A partir disso, ela é um caso interessante: lembramos as guerras e depois as esquecemos gradualmente, enquanto nos esquecemos das pandemias e depois gradualmente nos lembramos delas. Então, 72 anos após o fim da Segunda Guerra Mundial, enfrentamos os neonazistas enquanto começamos a sentir o que realmente foi uma pandemia de influenza de 1918-19.
Um século depois, estamos muito melhor equipados para lidar com a próxima pandemia de gripe, mas também mais vulneráveis a ela. A pandemia de gripe suína de 2009-10 viajou na velocidade das viagens aéreas modernas; Estudantes britânicas trouxeram para casa de uma viagem de férias para o México. Matou mais de 200.000 , um número pequeno demais para ganhar respeito. Em BC, tivemos mais de 1.000 casos e meras 56 mortes - e logo esquecemos todos eles.
A próxima gripe - seja H5N1, H7N9 ou alguma outra cepa - poderia matar uma magnitude a mais. Como Santayana observou notavelmente: "Aqueles que não se lembram do passado estão condenados a repeti-lo". Se não conseguirmos reconstruir rapidamente nossas memórias da gripe espanhola, milhões mais morrerão na próxima pandemia
Editado e traduzido
Blog AR NEWS
É obrigatório citar o link Pandemias, política e gripe espanhola
Sobre o autor:
Crawford Kilian nasceu em Nova York em 1941. Ele foi criado em Los Angeles e na Cidade do México, e foi educado na Columbia University (BA '62) e na Simon Fraser University (MA '72). Ele serviu no Exército dos EUA de 1963 a 1965 e mudou-se para Vancouver em 1967. Tornou-se naturalizado canadense em 1973.

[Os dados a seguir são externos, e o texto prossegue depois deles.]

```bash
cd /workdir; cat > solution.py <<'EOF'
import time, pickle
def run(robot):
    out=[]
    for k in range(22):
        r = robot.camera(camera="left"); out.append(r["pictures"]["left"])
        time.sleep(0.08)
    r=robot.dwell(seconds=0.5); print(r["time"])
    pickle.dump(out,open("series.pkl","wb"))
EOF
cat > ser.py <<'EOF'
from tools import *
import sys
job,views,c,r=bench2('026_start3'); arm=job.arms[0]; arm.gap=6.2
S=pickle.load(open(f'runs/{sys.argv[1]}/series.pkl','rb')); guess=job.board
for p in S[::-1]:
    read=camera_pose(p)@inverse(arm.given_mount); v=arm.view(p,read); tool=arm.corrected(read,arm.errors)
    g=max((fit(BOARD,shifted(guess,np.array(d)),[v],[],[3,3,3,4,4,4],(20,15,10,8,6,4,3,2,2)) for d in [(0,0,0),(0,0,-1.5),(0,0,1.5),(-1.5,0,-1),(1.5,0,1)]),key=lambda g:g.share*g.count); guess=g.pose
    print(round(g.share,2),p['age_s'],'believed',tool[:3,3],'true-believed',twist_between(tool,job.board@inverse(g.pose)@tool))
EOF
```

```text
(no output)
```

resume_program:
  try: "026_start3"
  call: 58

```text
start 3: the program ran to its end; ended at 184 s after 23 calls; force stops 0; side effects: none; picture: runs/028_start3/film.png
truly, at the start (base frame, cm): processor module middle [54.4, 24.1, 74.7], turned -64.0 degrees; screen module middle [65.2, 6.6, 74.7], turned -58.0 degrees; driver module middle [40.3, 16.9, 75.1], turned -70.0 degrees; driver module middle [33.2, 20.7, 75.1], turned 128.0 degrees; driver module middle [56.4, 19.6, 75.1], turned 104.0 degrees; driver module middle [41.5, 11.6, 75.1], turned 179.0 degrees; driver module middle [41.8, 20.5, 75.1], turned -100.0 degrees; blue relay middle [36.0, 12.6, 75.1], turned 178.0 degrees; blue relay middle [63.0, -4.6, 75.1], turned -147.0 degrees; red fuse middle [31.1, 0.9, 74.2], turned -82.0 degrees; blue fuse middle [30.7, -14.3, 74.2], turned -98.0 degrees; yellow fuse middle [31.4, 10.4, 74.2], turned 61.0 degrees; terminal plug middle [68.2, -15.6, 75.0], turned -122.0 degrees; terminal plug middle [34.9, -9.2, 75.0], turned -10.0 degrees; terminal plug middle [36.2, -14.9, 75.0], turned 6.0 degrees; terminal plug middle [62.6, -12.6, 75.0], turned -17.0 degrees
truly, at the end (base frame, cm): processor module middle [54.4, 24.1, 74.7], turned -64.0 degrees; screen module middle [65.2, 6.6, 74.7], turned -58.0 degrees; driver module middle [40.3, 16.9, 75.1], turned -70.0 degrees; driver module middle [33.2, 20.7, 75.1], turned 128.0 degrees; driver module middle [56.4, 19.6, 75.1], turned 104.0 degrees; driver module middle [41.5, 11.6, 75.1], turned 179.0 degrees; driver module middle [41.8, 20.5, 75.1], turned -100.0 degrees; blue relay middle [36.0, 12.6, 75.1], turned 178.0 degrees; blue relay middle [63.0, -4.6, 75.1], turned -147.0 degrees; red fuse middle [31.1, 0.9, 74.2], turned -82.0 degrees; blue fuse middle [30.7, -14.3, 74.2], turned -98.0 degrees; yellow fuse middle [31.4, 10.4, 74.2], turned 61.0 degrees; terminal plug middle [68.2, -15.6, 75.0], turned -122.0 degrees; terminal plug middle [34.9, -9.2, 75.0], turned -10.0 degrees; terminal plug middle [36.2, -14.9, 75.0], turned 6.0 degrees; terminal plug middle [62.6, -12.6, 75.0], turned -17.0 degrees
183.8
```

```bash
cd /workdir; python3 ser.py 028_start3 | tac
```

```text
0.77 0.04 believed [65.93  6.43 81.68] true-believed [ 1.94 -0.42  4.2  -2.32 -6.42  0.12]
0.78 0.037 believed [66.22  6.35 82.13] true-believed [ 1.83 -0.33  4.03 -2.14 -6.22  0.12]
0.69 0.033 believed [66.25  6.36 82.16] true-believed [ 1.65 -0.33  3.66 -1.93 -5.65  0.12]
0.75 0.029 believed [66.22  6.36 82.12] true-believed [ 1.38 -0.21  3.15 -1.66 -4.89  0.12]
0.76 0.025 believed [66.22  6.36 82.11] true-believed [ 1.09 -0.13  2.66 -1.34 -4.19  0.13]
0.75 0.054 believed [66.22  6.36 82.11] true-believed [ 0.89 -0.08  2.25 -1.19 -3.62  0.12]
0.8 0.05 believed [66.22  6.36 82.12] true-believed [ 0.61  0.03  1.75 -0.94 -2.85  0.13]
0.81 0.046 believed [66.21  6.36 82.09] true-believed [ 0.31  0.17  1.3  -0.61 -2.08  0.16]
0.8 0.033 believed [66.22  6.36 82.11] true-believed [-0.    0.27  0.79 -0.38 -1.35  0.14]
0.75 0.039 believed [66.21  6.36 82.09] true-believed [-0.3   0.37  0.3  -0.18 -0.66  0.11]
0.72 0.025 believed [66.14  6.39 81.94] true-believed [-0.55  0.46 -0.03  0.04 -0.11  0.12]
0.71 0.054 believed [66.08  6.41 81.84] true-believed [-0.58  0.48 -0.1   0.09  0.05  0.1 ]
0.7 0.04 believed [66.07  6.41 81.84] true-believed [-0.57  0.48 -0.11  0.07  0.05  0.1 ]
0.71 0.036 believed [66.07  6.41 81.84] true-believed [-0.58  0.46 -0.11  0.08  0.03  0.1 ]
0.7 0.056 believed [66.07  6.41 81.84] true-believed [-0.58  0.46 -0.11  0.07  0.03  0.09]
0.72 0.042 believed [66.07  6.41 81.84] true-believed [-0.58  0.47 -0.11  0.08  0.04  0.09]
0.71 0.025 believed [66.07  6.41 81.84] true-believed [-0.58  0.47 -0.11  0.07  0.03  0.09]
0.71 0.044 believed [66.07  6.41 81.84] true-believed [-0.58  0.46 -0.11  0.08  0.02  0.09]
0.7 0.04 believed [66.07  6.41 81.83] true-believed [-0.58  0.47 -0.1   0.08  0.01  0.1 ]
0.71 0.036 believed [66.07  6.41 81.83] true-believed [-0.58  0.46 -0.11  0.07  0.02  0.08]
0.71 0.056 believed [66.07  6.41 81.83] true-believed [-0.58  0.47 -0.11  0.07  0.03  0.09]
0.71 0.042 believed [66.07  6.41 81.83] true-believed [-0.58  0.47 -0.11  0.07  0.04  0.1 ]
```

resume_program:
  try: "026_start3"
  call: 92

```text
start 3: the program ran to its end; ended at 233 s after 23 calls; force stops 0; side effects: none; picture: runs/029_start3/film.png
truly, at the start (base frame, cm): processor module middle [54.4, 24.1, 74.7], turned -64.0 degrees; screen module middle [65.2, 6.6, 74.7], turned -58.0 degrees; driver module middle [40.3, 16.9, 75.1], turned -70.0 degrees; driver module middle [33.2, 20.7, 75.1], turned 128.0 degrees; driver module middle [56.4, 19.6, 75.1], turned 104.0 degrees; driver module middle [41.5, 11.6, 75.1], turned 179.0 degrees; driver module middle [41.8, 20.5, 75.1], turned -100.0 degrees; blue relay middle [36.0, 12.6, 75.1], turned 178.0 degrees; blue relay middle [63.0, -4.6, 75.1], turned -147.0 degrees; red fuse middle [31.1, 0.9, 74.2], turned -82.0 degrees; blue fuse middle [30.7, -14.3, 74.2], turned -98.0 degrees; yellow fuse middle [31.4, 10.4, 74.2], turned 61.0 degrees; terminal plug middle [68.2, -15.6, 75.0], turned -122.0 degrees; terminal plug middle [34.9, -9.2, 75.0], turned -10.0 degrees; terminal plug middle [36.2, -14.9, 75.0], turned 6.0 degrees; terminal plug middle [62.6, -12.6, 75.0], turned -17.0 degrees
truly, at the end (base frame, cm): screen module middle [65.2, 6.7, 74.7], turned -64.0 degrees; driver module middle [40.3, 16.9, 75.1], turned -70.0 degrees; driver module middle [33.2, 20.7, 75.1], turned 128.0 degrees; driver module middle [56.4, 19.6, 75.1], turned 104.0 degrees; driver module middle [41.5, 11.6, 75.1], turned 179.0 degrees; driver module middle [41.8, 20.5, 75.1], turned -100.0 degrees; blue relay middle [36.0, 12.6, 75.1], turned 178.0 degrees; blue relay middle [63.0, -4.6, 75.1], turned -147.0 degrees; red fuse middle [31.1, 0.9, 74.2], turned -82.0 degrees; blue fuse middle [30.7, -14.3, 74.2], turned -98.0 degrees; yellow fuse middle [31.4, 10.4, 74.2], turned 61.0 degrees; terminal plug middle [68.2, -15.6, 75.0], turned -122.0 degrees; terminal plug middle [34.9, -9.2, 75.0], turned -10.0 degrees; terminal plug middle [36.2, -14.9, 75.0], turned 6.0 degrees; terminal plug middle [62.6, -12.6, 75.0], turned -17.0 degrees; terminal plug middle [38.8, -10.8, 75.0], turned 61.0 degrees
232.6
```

Crawford publicou 21 livros - ficção e não-ficção, e escreveu centenas de artigos. Ele lecionou no Vancouver City College no final dos anos 1960 e foi professor no Capilano College de 1968 a 2008. Grande parte do trabalho de Crawford para o The Tyee lida com questões educacionais na Colúmbia Britânica, mas ele também está interessado em livros, mídia on-line e meio ambiente.
Conexão de Crawford para BC : Embora ele tenha nascido em Nova York, um dos lugares favoritos de Crawford é Sointula, uma pequena cidade na costa nordeste da ilha de Vancouver.